Breyer's concurrence

Justice Breyer, in a concurring opinion joined by Justice Souter, elaborates on the problematic analogy between the OHA and a trust for the benefit of an Indian tribe. For Breyer, such a trust does not exist for native Hawaiians under the circumstances, mainly because the OHA electorate "does not sufficiently resemble an Indian tribe" (2). The OHA's hereditary requirement of an ancestor living in Hawaii in 1778 might include persons with "1 possible ancestor out of 500, thereby creating a vast and unknowable body of potential members" (4). This, Breyer believes, goes well beyond any "reasonable" definition of tribal status.

Dissents

Justice Stevens' dissent, joined in part by Justice Ginsburg, takes a much more charitable view of the "special relationship" between Hawaii and the United States, believing that "two centuries of Indian law precedent" alone justifies the OHA's voting laws under the Constitution, for "there is simply no invidious discrimination present in this effort to see that indigenous peoples are compensated for past wrongs" (3). He agrees with the Respondent that under Morton v. Mancari preferential treatment is justified if such treatment "can be tied rationally to the fulfillment of Congress' unique obligation towards the Indians" (5). Such obligations, Stevens believes, are implicit in the Apology Resolution of 1993, in addition to the more than 150 "varied laws passed by Congress ... [which] expressly include native Hawaiians as part of the class of Native Americans benefited" (7). Like the Respondent, Stevens believes that to reject the State's claims because native Hawaiians are not technically a "tribe" is to miss the point. There is a "compelling similarity, fully supported by our precedent, between the once subjugated, indigenous peoples of the continental United States and the peoples of the Hawaiian Islands" (8). In addition, Stevens points out that tribal membership alone was not the "decisive factor" when the Court upheld preferential treatment in Morton v. Mancari. In that case, the preference "not only extended to non-tribal member Indians, it also required for eligibility ... a certain quantum of Indian blood" (9). Thus, there is no tribal limitation concerning the Federal Government's authority over considerations for native peoples. "In light of this precedent,” Stevens continues, "it is a painful irony indeed to conclude that native Hawaiians are not entitled to special benefits designed to restore a measure of native self-governance because they currently lack any vestigial native government – a possibility of which history and the actions of this Nation have deprived them." As for Breyer's concurring opinion, Stevens succinctly dismisses the objection that the OHA's definition of native is not "reasonable" by noting simply that "this suggestion does not identify a constitutional defect" (9).

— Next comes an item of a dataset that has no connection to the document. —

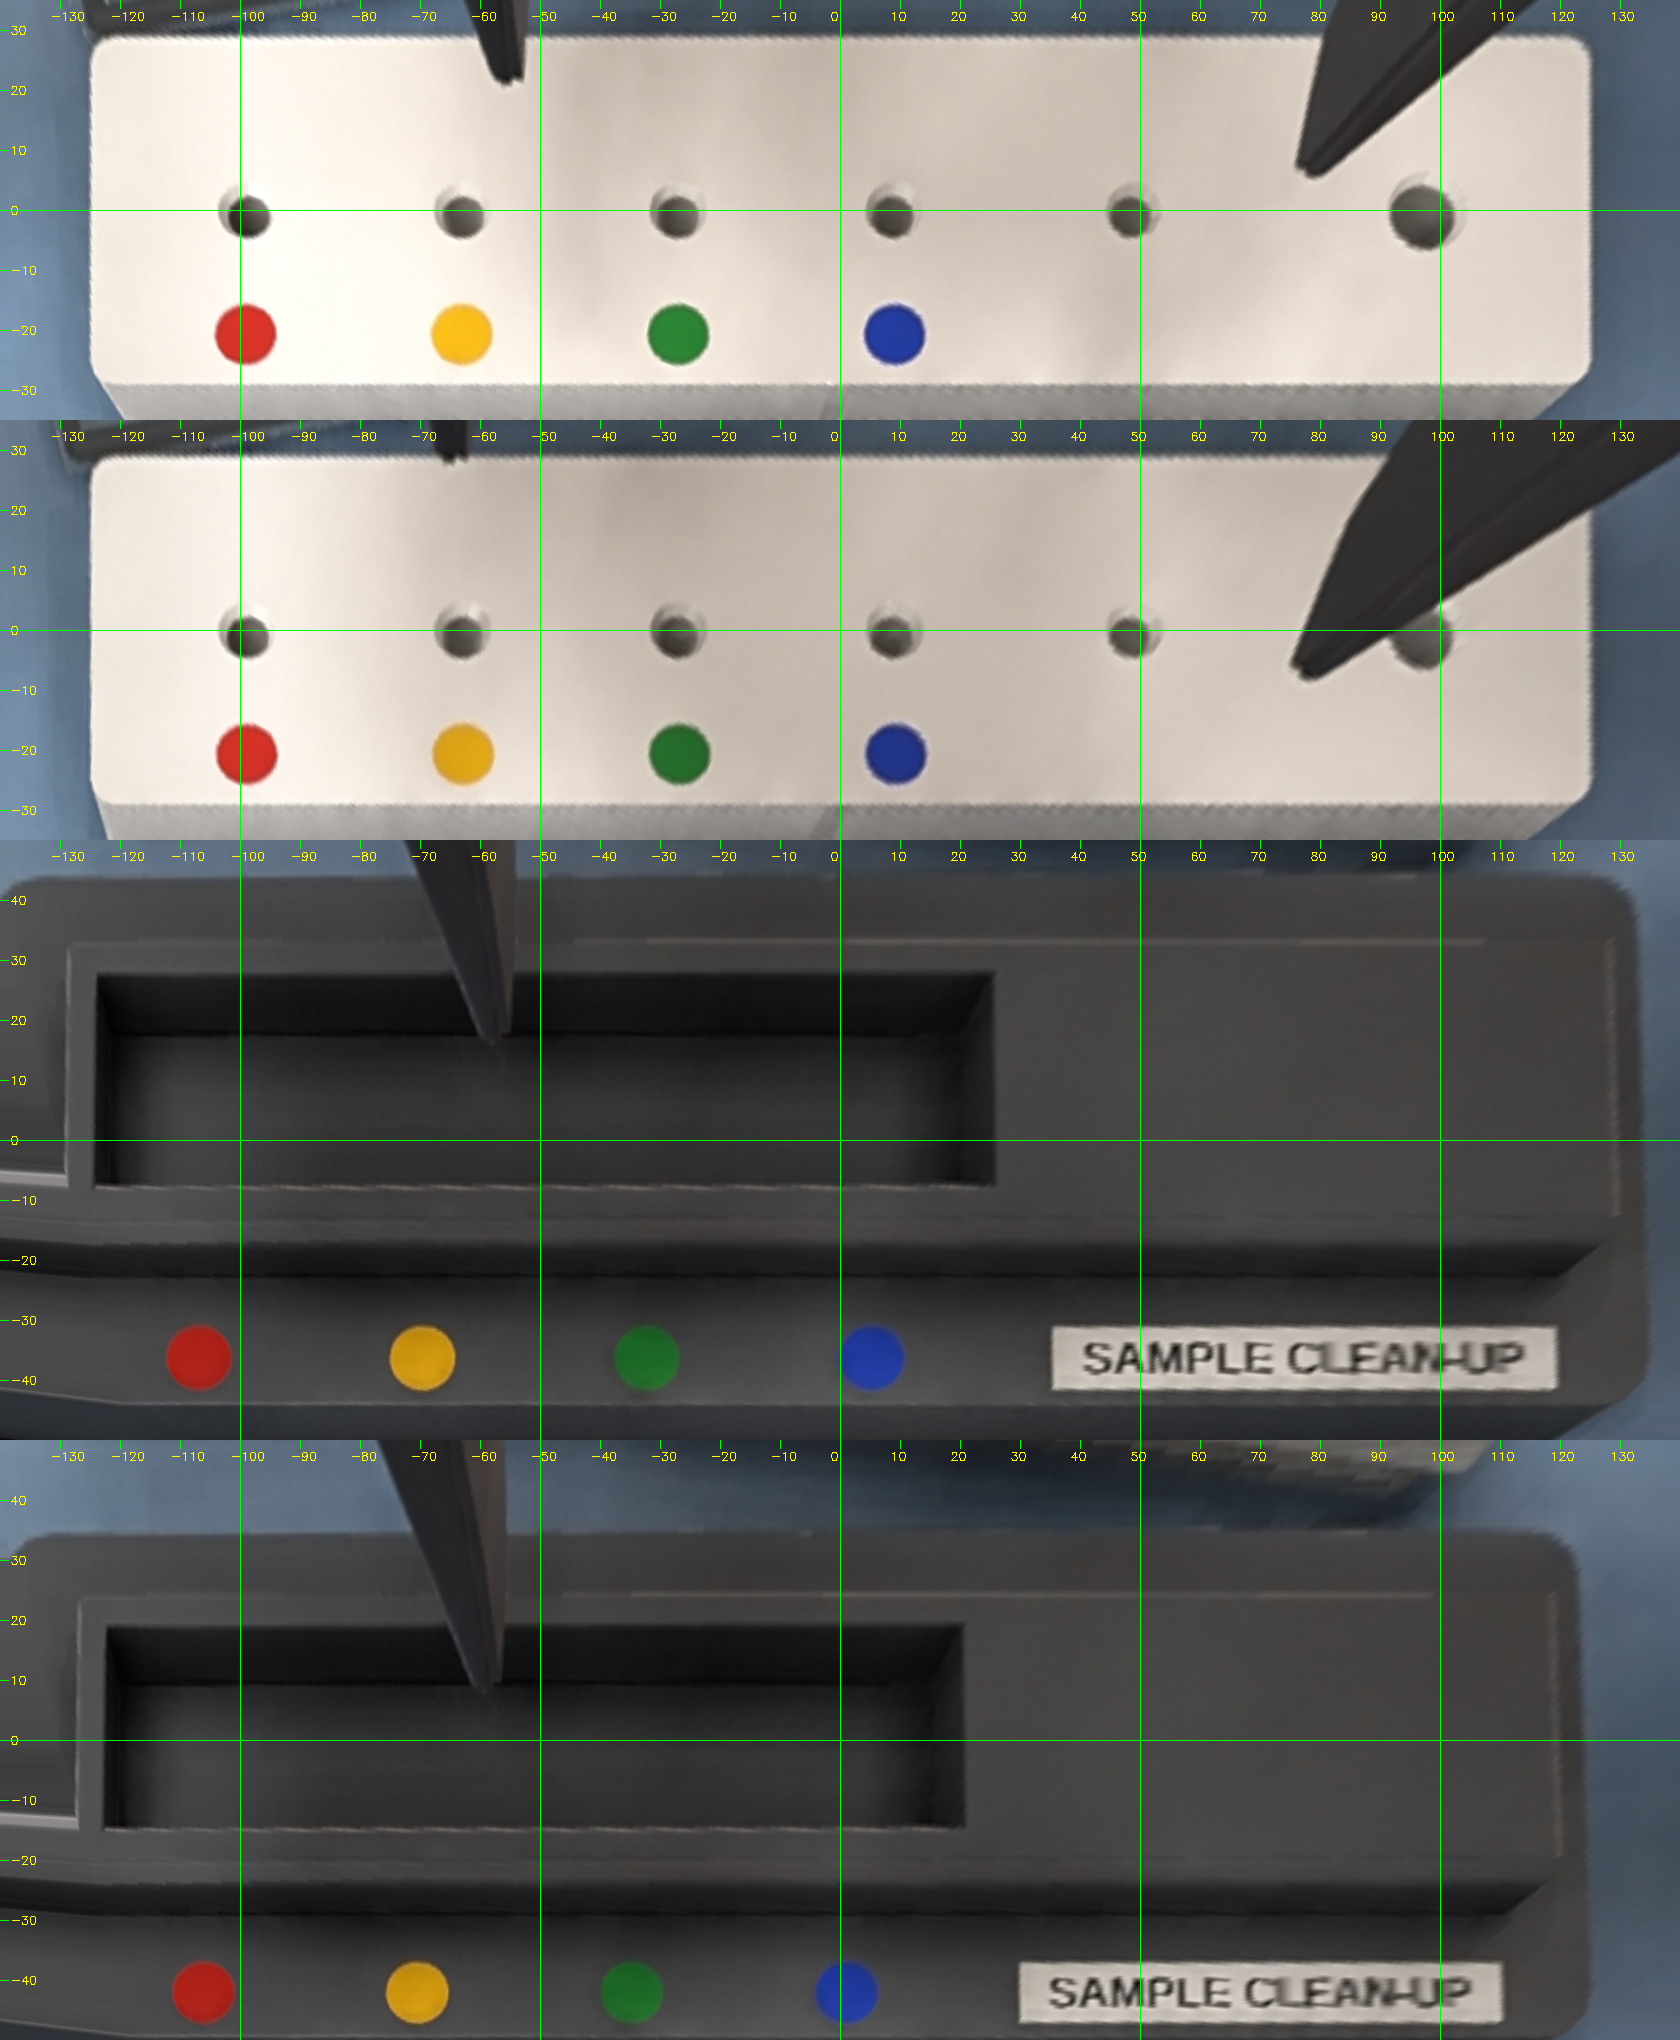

This was a bitter defeat for native Hawaiians, and fallout from the decision was swift. Emboldened by this victory, others who do not qualify as "native Hawaiian" or "Hawaiian" under the law have challenged the underlying constitutionality of the OHA itself, as well as other state programs that primarily benefit natives. In response, there has been a push for explicit recognition of native Hawaiians as a tribe by Law. The Native Hawaiian Government Reorganization Act is thus currently being considered by the Senate. In the past, such a designation was resisted by native Hawaiians, essentially because such a designation would lump them in with groups (American Indians) with which they feel no particular affinity; in addition, inheriting the legal status of an "Indian tribe" is bruising to the pride of a group that feels that their circumstances and culture are particularly unique.